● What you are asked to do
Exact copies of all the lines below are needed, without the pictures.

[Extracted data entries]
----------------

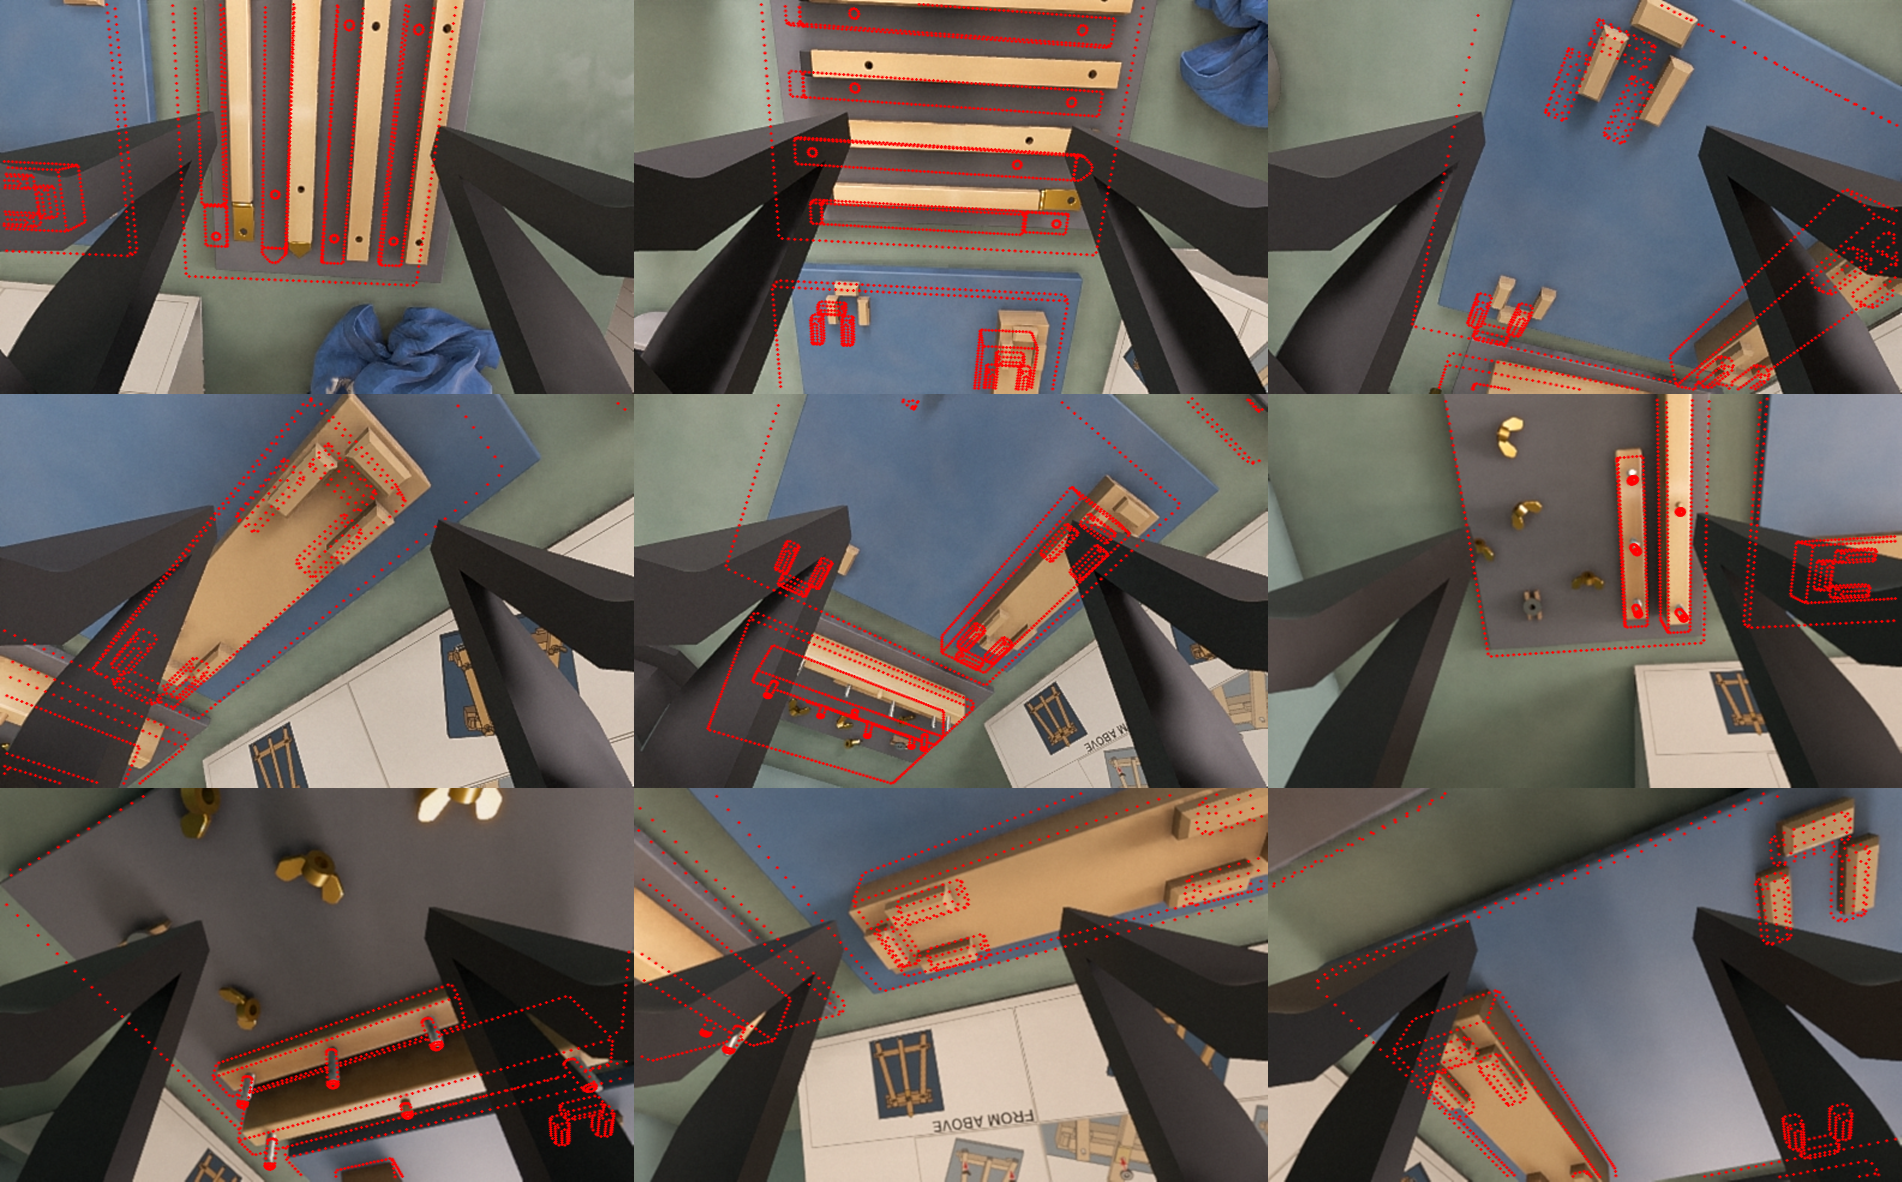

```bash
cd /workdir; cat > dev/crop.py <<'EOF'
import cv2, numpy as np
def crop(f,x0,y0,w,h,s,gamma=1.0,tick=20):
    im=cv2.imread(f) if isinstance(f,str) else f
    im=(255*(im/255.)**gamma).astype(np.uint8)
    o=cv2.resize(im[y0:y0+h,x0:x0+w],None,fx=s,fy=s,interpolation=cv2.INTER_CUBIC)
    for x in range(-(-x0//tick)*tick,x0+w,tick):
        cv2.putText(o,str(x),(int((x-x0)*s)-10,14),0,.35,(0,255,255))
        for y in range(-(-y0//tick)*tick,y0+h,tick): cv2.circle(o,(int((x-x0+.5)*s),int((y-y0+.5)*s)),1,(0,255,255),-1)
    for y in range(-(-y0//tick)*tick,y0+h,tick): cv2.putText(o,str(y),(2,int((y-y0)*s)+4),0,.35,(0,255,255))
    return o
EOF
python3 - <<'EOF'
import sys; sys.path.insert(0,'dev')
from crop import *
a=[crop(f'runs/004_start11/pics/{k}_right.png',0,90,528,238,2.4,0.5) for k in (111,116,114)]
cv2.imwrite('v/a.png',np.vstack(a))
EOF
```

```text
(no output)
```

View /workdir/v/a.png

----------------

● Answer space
```bash
cd /workdir; cat > dev/crop.py <<'EOF'
import cv2, numpy as np
def crop(f,x0,y0,w,h,s,gamma=1.0,tick=20):
    im=cv2.imread(f) if isinstance(f,str) else f
    im=(255*(im/255.)**gamma).astype(np.uint8)
    o=cv2.resize(im[y0:y0+h,x0:x0+w],None,fx=s,fy=s,interpolation=cv2.INTER_CUBIC)
    for x in range(-(-x0//tick)*tick,x0+w,tick):
        cv2.putText(o,str(x),(int((x-x0)*s)-10,14),0,.35,(0,255,255))
        for y in range(-(-y0//tick)*tick,y0+h,tick): cv2.circle(o,(int((x-x0+.5)*s),int((y-y0+.5)*s)),1,(0,255,255),-1)
    for y in range(-(-y0//tick)*tick,y0+h,tick): cv2.putText(o,str(y),(2,int((y-y0)*s)+4),0,.35,(0,255,255))
    return o
EOF
python3 - <<'EOF'
import sys; sys.path.insert(0,'dev')
from crop import *
a=[crop(f'runs/004_start11/pics/{k}_right.png',0,90,528,238,2.4,0.5) for k in (111,116,114)]
cv2.imwrite('v/a.png',np.vstack(a))
EOF
```

```text
(no output)
```

View /workdir/v/a.png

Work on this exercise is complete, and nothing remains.